In that case, existing law gave the Food and Drug Administration the authority to regulate “drugs,” defined in the law as “articles (other than food) intended to affect the structure or any function of the body.” The FDA asserted that this regulatory authority included nicotine, so it could regulate cigarettes.
A literalist reading of the law seemed to support the FDA’s interpretation. The phrase “affect … any function of the body” seems to include nicotine, which clearly affects how the body functions.
Yet the Supreme Court ruled against the FDA, noting that on such a major issue, Congress would have to make such an important delegation of power explicit.
As Justice Antonin Scalia famously quipped in a similar case: Congress “does not … hide elephants in mouseholes.”
This major questions doctrine upholds an important constitutional principle: the nation’s laws should be framed by Congress.
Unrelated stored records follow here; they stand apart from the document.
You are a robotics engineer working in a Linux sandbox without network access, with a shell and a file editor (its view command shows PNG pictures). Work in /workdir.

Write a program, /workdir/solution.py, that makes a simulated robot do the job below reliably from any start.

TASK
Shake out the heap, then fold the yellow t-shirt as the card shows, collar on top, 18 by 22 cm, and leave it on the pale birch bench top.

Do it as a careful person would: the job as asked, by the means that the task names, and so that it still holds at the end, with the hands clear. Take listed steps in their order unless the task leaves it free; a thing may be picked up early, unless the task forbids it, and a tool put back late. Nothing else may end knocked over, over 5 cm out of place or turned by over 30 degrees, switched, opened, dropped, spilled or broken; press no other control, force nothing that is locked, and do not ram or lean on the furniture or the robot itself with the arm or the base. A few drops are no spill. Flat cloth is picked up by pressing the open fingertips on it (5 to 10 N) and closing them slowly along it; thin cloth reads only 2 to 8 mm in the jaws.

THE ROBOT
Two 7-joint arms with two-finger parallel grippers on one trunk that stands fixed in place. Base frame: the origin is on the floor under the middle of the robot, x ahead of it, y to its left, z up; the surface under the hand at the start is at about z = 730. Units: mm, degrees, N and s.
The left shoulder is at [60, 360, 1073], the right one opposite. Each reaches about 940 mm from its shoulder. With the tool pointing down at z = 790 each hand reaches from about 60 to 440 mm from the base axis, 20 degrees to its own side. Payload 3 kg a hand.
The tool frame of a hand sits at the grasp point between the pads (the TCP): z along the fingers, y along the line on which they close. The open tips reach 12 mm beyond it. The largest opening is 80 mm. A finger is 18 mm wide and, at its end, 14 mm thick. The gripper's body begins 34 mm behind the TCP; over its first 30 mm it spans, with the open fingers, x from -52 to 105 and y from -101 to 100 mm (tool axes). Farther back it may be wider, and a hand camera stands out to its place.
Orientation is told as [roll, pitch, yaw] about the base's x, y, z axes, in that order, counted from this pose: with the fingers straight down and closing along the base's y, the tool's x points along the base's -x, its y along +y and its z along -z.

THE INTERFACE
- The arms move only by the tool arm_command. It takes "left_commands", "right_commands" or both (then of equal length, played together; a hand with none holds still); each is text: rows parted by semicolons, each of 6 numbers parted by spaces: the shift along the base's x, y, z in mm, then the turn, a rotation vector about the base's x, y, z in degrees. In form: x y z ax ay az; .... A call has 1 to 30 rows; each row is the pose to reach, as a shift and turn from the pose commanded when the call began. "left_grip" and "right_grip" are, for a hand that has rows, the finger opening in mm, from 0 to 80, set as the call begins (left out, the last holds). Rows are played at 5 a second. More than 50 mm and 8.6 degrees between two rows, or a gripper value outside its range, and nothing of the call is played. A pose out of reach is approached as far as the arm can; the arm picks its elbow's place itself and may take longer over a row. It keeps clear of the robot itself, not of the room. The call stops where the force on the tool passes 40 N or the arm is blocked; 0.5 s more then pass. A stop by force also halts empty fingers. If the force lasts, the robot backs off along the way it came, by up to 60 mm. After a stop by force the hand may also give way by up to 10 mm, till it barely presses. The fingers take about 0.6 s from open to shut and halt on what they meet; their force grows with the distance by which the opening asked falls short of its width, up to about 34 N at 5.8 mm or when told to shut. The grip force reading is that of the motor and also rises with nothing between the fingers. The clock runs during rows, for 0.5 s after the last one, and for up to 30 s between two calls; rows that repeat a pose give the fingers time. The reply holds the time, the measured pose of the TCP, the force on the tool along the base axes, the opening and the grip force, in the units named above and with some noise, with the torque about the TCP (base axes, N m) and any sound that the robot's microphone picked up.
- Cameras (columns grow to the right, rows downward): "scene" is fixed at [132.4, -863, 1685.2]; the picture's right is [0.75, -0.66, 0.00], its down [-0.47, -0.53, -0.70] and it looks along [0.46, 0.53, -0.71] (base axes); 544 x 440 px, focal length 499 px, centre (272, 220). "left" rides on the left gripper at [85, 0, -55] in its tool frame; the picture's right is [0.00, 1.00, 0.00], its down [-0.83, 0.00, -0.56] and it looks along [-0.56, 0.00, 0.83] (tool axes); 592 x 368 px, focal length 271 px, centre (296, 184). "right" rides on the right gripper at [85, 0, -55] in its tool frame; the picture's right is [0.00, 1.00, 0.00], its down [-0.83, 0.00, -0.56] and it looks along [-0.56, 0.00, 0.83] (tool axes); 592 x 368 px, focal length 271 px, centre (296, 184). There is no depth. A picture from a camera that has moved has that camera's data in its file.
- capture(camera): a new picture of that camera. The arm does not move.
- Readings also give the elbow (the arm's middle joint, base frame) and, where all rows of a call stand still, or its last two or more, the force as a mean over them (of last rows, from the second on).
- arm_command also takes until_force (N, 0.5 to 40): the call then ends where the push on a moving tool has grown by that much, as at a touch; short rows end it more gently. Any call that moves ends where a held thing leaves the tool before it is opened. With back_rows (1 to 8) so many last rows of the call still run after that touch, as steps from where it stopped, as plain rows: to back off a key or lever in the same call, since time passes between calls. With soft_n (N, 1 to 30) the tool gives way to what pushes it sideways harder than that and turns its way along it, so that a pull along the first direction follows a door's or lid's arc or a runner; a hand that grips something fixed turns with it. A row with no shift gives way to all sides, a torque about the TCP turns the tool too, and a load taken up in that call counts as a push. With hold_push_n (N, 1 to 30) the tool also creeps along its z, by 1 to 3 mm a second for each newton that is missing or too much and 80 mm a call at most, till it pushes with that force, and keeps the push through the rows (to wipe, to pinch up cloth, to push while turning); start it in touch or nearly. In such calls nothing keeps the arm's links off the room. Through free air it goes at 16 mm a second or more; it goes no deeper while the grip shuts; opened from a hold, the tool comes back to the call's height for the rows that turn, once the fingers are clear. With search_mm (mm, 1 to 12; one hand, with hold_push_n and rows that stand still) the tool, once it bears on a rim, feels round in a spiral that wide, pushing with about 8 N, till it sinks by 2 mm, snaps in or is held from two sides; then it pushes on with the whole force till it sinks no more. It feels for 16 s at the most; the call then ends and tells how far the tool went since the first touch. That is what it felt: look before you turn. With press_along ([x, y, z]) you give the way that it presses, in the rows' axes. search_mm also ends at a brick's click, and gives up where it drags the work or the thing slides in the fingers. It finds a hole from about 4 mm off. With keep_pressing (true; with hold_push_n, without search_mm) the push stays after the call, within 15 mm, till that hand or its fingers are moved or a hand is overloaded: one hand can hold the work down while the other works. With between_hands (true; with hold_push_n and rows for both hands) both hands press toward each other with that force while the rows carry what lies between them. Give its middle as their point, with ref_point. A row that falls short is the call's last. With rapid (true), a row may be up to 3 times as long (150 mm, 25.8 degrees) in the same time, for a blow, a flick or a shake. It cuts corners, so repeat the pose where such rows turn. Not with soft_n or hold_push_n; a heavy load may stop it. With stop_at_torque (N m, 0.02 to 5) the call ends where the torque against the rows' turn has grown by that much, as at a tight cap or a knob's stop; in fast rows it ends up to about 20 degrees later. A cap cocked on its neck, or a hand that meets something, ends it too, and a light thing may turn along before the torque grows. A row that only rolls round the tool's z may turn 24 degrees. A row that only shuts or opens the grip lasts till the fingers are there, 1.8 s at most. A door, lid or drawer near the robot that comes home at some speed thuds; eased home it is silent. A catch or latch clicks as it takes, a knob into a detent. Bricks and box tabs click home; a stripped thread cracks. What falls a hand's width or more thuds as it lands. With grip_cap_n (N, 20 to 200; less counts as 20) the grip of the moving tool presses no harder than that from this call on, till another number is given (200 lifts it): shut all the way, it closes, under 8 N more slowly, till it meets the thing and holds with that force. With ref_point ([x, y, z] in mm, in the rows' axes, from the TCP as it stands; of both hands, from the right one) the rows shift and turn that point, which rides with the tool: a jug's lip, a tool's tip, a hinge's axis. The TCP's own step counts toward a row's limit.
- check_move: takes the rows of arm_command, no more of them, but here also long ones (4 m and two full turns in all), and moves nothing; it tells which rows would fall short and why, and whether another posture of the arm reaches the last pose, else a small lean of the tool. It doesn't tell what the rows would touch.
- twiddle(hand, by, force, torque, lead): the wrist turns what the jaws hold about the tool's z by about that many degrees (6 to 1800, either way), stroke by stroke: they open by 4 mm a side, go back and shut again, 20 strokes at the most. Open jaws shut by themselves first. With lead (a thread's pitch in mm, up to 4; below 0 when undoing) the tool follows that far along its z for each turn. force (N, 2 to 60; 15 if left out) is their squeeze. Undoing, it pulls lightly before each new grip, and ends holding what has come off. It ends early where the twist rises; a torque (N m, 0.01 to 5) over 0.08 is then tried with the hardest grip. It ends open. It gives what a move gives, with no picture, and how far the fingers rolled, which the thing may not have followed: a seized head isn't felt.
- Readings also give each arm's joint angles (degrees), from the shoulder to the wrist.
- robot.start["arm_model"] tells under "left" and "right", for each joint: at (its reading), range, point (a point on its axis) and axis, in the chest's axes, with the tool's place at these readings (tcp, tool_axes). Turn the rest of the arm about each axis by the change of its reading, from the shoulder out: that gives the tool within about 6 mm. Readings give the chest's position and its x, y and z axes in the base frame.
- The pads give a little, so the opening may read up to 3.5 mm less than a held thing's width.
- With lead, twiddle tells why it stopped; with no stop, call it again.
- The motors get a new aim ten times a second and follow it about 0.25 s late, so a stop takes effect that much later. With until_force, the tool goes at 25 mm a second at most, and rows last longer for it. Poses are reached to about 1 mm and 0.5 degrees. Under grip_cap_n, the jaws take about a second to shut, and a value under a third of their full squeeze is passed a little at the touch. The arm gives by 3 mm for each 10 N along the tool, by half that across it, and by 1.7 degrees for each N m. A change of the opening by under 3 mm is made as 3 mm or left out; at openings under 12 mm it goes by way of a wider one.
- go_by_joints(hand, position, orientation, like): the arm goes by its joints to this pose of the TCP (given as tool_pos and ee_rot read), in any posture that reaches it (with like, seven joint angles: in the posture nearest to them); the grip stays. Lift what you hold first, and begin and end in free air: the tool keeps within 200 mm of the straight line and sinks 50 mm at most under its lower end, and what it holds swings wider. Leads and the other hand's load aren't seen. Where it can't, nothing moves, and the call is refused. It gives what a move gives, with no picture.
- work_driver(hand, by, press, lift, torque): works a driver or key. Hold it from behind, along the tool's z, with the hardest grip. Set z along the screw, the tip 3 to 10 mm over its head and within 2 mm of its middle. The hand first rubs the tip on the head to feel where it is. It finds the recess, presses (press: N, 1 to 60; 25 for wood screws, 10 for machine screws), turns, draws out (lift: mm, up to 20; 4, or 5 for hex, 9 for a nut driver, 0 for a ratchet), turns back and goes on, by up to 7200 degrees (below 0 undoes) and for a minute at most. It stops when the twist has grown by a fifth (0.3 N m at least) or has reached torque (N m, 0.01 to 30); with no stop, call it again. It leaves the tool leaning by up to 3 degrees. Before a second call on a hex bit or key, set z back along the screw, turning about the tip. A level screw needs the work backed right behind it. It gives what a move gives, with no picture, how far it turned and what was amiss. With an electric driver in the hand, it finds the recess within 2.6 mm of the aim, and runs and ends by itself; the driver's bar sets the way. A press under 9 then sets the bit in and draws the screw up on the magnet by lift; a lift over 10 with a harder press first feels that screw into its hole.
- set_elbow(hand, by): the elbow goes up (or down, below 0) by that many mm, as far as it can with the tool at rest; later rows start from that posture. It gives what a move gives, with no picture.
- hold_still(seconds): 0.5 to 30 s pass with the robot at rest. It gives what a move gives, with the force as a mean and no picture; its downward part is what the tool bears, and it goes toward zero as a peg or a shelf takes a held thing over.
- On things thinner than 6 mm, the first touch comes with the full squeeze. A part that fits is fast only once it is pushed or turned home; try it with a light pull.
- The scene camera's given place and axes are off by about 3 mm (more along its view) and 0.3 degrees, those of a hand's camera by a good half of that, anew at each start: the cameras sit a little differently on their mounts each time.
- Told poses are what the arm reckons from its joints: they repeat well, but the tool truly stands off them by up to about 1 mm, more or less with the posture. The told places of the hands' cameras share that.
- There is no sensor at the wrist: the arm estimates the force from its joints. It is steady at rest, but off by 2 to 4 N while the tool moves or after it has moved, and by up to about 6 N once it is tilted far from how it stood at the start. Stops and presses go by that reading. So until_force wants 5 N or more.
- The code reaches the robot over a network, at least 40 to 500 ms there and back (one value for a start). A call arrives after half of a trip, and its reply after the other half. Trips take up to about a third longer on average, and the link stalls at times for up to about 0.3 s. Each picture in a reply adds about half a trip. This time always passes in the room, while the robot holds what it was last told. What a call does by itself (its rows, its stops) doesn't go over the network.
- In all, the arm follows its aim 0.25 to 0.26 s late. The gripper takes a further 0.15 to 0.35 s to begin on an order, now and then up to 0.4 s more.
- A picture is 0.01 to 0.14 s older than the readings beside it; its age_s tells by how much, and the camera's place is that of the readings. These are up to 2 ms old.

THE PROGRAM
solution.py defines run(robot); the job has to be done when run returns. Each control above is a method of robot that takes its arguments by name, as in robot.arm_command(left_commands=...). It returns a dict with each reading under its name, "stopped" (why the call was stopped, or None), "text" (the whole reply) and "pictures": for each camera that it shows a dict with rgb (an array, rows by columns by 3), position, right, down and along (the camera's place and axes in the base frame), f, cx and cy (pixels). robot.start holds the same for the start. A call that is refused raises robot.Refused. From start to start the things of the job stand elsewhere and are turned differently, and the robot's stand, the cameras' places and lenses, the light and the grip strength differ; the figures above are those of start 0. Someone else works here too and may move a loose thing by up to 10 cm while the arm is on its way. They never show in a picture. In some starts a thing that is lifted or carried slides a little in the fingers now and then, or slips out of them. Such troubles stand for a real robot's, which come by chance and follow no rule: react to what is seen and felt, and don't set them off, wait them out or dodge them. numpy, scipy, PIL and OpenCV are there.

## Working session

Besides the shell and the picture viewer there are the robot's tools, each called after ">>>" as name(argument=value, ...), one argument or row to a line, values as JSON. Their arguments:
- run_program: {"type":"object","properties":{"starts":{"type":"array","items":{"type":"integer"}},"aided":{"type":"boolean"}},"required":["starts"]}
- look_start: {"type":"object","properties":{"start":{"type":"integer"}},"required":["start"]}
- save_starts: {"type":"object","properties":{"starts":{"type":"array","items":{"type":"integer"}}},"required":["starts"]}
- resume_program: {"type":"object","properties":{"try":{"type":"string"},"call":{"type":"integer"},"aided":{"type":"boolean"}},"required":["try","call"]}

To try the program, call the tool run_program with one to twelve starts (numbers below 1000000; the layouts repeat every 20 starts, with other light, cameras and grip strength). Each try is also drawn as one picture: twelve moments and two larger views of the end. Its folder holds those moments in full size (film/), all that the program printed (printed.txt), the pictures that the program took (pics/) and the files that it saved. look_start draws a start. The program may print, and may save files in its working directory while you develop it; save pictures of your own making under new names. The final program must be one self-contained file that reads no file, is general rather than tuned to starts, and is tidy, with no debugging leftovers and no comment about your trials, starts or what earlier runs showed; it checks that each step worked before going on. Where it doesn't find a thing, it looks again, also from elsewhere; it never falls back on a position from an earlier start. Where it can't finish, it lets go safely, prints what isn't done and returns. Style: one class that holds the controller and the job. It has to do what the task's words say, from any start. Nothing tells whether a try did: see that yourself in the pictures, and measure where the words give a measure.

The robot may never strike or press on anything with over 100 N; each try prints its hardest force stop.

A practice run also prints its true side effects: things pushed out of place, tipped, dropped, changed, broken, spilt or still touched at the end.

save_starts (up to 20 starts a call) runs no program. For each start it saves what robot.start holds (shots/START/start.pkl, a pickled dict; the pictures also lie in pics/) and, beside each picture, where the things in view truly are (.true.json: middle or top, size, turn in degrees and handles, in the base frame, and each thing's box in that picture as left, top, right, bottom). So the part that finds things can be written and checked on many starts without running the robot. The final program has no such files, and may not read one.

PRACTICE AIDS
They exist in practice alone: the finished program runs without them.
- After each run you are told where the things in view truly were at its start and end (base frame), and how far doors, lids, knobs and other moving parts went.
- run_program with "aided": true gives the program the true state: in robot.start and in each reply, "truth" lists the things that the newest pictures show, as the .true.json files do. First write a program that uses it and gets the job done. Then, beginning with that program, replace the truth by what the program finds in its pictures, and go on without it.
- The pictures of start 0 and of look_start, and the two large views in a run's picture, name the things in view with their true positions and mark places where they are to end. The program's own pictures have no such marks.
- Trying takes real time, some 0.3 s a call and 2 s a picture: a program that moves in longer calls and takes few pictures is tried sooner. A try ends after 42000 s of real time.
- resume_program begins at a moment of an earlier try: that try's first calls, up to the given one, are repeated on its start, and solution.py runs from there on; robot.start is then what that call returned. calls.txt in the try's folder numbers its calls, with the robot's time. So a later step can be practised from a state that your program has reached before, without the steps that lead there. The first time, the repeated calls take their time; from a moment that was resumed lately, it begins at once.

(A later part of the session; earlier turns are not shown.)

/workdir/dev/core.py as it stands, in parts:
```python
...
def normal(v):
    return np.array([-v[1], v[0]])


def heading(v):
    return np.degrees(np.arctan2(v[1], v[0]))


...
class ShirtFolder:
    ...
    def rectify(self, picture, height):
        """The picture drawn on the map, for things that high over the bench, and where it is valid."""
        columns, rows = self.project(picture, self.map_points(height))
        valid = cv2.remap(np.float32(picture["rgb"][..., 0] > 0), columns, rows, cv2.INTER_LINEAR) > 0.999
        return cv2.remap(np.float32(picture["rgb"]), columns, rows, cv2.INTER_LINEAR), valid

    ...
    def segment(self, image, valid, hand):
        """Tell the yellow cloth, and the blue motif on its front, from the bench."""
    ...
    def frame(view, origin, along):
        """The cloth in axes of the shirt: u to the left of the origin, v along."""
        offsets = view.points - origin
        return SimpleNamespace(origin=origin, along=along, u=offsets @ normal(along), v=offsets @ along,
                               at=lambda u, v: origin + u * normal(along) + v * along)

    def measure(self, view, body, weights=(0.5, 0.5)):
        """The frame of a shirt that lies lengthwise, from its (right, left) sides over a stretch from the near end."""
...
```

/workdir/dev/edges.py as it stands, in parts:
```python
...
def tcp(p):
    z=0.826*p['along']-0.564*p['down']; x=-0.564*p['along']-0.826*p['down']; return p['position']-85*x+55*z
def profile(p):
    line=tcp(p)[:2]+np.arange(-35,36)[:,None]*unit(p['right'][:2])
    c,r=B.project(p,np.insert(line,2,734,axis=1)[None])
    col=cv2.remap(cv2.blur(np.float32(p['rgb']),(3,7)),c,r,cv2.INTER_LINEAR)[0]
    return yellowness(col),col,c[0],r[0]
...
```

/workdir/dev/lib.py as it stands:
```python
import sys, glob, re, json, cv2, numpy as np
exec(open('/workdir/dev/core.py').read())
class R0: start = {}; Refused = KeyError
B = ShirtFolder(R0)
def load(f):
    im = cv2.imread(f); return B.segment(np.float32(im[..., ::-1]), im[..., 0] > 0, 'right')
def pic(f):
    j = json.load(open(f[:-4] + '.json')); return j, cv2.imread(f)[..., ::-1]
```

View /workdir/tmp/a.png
It helps to ensure that presidents cannot perform an end run around the legislative branch.
This doctrine also changes the incentives inside Congress in necessary ways. When members of Congress know that the executive isn’t there to bail them out for not acting, it encourages them to make the decisions that the Constitution requires them to make.
No Authorization From Congress
The Biden administration’s plan to cancel student loan debt is vulnerable under the major questions doctrine.
The administration relies on the HEROES Act of 2003, which authorizes the secretary of education to “waive or modify any statutory or regulatory provision” related to the federal student financial assistance programs, “in connection with a war or other military operation or national emergency.”
At first glance, like the law in the case of Brown and Williamson, this appears to be almost unlimited authority. However, the HEROES Act also limits the discretion of the education secretary in several ways.
One of those limits requires the secretary, when using this authority, to ensure that recipients of student loans “are not placed in a worse position financially because of” the emergency. These limits suggest that Congress did not grant the education secretary unlimited power to waive student loan obligations.
Biden’s plan to “forgive” student loans is clearly a political issue of great significance. Politico reports that the Biden White House was inundated with letters on the question.
As the Supreme Court has made clear in recent years that when the president presumes the authority to decide such major questions, it must be pursuant only to a clear authorization from Congress to make the policy.
This safeguard helps to preserve the balance of power struck by the Constitution, as well as the republican system of self-government through elected representatives in Congress.